Lucy hurried across to the pedestal, which was also entombed in mosses and lichen. She began hunting around the edges of it, peeling off small bits of moss until she found what she was looking for. Ethan watched as she uncovered an engraved image of the sun with its radiating beams of light, once again pointing down toward the earth.
Lucy pulled a compass from her satchel and set it atop the pedestal before she stepped back and used her cell phone to take a picture.
Lucy flipped a finger across the screen of her cell phone and selected the picture she had just taken. Then, she used one of the phone’s apps to place the image alongside the one taken at Yonaguni Island. She turned the phone in her hand and held it out to Ethan.
‘They’re both engraved with lines pointing in the same direction.’
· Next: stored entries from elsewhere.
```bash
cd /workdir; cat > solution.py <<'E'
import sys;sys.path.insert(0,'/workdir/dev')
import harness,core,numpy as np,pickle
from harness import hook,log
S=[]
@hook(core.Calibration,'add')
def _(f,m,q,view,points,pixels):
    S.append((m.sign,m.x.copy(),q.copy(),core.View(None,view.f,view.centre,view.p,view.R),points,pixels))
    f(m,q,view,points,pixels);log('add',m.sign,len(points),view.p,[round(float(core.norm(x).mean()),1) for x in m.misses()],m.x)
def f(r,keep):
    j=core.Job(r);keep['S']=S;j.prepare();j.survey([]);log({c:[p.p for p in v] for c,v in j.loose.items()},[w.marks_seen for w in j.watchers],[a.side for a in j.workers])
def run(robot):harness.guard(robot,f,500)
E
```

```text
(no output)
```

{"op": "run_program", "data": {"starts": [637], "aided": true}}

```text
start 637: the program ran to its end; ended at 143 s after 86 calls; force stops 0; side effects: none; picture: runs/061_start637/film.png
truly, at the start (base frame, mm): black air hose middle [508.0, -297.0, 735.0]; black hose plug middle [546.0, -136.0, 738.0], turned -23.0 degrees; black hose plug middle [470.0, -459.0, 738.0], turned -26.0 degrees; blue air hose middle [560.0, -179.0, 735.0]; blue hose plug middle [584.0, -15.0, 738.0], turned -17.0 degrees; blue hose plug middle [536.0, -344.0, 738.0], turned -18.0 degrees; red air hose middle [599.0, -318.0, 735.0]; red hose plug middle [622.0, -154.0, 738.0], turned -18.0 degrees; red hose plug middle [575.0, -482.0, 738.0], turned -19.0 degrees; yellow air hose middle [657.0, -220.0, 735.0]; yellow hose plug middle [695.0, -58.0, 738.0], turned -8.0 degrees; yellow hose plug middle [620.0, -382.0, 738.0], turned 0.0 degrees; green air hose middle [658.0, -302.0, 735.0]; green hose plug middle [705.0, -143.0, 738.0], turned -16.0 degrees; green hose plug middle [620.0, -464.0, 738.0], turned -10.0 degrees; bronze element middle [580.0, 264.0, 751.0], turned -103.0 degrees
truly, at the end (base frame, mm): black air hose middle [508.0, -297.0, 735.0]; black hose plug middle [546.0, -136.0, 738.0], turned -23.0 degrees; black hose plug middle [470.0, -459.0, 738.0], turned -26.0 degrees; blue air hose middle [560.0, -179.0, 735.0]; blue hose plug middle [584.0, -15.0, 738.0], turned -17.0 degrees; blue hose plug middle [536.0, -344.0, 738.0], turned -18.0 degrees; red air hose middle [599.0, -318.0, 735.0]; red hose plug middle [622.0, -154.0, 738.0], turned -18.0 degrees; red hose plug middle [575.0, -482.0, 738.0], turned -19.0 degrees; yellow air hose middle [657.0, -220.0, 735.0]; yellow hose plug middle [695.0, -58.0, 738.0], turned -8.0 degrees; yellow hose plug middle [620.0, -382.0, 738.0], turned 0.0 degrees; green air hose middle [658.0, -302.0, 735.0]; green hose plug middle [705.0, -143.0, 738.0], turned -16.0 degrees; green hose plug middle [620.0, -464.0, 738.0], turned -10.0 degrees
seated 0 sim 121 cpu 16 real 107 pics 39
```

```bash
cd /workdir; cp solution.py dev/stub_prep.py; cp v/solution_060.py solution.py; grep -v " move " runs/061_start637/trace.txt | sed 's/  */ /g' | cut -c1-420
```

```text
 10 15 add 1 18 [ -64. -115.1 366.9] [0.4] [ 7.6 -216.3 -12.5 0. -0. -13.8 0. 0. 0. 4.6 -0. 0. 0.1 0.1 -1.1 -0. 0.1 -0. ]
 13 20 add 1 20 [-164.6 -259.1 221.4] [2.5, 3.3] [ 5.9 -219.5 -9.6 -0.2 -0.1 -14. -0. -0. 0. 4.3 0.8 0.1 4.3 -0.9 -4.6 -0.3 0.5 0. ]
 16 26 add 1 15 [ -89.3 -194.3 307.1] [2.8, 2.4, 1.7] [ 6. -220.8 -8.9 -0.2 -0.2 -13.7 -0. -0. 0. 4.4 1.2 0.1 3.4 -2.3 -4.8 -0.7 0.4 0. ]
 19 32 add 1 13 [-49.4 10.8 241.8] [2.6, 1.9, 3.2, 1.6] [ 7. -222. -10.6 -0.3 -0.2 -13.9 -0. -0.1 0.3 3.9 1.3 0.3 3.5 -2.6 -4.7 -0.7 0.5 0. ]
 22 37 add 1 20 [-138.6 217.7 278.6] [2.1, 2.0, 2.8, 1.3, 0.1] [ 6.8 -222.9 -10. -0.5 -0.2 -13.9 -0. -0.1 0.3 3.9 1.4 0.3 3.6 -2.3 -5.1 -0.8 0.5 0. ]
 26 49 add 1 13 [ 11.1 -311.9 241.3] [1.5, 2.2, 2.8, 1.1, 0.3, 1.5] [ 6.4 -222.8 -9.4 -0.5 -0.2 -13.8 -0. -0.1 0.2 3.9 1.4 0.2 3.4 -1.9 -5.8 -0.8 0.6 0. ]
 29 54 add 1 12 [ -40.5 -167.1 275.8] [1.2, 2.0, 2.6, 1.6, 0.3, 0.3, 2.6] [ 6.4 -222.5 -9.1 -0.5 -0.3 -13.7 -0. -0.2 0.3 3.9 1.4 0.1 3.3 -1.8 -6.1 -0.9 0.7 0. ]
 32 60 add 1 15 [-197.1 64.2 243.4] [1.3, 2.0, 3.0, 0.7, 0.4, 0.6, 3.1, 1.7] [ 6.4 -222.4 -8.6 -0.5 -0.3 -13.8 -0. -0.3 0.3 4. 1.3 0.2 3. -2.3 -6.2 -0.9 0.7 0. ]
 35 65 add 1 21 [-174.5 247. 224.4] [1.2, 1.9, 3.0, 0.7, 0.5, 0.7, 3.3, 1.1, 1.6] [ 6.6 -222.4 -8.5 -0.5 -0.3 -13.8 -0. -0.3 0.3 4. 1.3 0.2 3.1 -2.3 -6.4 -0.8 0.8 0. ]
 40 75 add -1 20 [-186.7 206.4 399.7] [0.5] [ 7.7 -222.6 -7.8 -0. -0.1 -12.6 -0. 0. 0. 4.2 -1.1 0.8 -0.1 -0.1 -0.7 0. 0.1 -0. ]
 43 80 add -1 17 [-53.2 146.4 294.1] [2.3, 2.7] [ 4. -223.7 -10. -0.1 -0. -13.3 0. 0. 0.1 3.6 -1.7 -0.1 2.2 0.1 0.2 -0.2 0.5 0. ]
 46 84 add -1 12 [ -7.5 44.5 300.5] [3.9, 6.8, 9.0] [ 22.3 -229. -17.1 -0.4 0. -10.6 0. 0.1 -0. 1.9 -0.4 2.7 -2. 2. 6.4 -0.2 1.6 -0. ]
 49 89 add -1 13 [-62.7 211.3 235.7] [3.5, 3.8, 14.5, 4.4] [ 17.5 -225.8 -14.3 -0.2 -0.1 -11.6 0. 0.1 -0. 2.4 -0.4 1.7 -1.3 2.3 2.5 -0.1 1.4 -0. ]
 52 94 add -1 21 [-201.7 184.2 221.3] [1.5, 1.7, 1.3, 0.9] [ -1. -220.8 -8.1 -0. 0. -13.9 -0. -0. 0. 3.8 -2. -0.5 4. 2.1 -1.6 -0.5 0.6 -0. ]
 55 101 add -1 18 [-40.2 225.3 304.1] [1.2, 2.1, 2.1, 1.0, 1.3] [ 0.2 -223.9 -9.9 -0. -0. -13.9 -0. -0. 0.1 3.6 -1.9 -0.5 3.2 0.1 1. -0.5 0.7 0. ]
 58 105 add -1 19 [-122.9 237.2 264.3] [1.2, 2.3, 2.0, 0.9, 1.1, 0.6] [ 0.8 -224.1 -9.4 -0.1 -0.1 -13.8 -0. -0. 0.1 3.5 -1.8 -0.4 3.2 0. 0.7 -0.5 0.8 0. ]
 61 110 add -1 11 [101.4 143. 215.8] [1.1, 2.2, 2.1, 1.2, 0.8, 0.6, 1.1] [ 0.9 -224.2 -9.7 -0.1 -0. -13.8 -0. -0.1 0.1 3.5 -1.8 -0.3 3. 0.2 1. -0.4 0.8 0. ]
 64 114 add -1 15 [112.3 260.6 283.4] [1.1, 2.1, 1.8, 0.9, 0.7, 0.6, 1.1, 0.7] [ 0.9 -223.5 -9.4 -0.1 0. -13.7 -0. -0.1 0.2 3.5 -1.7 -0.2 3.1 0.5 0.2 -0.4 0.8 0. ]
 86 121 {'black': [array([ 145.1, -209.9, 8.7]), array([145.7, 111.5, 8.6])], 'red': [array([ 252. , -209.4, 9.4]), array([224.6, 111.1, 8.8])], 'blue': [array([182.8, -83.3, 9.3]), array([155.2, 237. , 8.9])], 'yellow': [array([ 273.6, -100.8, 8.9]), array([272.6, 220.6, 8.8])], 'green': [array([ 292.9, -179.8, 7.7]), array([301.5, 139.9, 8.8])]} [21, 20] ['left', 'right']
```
Ethan observed the images carefully and shook his head. ‘Not quite. The engraving at Yonaguni is facing slightly more to the south.’
Lucy nodded, her face enraptured with excitement as she waved the phone up and down. ‘That’s my point, don’t you get it? If Mahandrapavarta’s icon is to the south and is pointing slightly north, and the icon at Yonaguni is vice-versa…?’
Ethan pictured a mental image of the separate locations of where they were standing now in Cambodia and the site of the monument at Yonaguni. Placed on a map of the Earth, he quickly caught on to what Lucy was getting out.
‘They might be referencing a single location.’
‘Not might be,’ Lucy emphasized. ‘Look at the longest line on each image of the sun beams.’